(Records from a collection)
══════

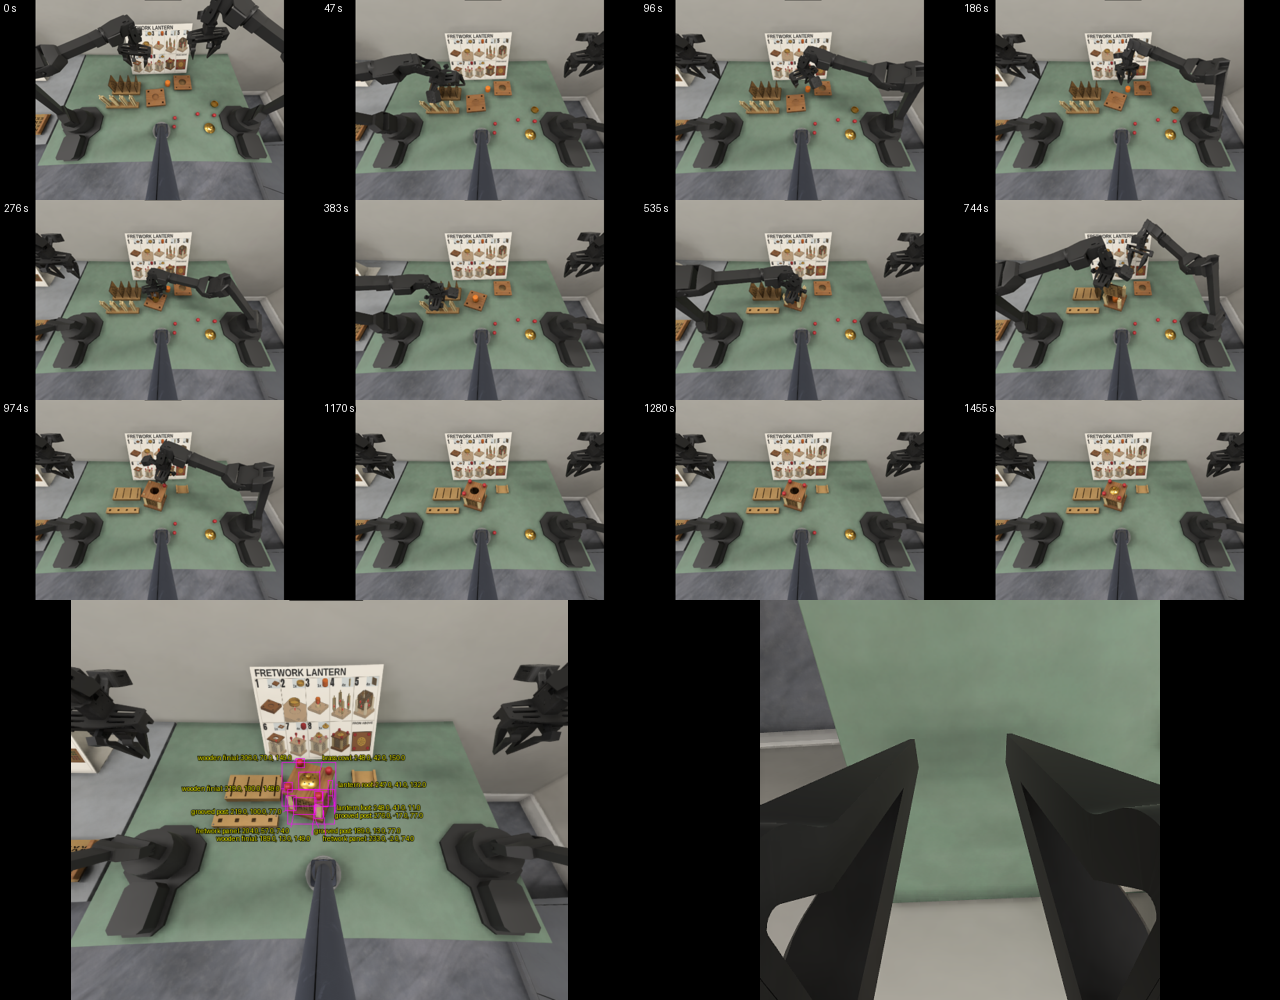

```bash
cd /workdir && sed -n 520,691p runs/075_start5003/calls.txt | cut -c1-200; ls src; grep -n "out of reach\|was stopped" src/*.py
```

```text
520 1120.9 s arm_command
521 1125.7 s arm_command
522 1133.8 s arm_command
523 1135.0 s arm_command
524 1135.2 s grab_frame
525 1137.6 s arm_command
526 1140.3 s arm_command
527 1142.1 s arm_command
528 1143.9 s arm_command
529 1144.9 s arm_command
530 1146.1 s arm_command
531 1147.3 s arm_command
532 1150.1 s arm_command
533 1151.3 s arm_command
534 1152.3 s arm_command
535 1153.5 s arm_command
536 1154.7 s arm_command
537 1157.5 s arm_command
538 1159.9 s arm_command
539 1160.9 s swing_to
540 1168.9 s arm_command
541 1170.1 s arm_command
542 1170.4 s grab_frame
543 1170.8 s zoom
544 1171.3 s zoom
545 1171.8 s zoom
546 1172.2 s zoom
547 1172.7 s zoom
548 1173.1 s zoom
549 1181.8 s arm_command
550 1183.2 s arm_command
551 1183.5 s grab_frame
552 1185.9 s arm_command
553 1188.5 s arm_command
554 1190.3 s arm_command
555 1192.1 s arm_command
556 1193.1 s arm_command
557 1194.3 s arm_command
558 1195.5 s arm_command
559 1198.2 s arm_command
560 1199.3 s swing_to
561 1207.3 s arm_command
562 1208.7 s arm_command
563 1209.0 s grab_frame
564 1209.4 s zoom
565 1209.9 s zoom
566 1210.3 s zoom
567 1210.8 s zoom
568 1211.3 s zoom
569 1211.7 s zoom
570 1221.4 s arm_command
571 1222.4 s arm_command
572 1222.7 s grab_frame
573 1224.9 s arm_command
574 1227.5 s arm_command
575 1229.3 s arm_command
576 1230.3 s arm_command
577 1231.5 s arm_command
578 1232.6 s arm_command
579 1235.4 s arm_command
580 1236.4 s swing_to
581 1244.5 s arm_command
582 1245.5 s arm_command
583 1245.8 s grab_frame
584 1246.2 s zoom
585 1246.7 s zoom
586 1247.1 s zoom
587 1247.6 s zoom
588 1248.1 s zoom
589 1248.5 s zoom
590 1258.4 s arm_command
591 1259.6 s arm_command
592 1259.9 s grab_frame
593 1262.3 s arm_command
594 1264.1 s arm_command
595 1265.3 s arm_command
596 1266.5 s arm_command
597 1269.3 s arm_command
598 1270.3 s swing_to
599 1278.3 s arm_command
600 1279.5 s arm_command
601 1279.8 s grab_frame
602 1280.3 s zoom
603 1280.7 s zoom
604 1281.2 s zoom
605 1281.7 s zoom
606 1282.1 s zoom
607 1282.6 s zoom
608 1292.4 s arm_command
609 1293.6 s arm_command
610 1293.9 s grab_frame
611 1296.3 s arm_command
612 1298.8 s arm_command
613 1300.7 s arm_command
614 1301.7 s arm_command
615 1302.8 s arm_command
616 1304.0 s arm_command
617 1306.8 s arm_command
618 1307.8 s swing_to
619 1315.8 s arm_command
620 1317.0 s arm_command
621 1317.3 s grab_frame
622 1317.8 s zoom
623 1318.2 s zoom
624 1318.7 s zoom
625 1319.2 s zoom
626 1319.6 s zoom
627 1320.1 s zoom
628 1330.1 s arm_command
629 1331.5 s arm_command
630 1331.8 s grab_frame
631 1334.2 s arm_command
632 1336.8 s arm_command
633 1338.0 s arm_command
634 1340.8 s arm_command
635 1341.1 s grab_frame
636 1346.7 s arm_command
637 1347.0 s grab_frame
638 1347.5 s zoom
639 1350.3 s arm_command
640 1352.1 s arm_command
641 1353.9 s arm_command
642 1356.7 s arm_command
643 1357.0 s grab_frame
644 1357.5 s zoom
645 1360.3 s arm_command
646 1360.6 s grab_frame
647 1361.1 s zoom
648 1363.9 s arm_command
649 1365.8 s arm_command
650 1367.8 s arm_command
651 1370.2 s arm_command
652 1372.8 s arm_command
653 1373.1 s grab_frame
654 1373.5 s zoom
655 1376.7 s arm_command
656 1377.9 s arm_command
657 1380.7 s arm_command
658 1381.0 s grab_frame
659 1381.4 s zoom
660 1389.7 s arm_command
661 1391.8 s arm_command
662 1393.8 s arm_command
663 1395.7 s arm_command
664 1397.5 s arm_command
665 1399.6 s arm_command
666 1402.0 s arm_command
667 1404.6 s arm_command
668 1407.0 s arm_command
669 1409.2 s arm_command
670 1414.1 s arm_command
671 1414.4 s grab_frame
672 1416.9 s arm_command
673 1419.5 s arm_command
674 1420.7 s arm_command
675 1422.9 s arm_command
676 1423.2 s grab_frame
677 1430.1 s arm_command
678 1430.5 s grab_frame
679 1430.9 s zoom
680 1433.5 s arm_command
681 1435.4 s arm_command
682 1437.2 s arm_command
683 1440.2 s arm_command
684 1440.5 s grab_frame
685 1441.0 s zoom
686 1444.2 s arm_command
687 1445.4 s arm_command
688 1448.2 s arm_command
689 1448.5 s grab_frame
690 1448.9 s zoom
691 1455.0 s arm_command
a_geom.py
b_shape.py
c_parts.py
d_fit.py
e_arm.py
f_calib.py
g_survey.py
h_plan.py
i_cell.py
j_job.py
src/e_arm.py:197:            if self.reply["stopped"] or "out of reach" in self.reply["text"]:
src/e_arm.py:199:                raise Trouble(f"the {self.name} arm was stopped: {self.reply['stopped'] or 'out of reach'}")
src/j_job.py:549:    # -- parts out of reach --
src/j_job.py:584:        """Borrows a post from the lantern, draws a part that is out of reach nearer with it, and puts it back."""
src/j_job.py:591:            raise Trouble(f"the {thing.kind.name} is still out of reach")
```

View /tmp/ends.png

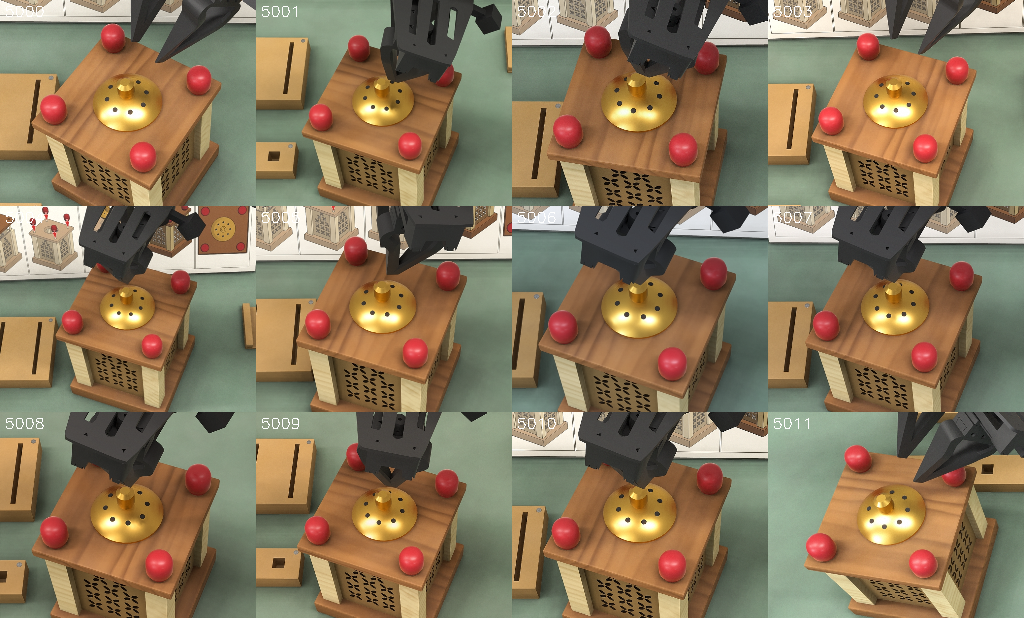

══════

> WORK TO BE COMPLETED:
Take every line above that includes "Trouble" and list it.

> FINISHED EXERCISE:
src/e_arm.py:199:                raise Trouble(f"the {self.name} arm was stopped: {self.reply['stopped'] or 'out of reach'}")
src/j_job.py:591:            raise Trouble(f"the {thing.kind.name} is still out of reach")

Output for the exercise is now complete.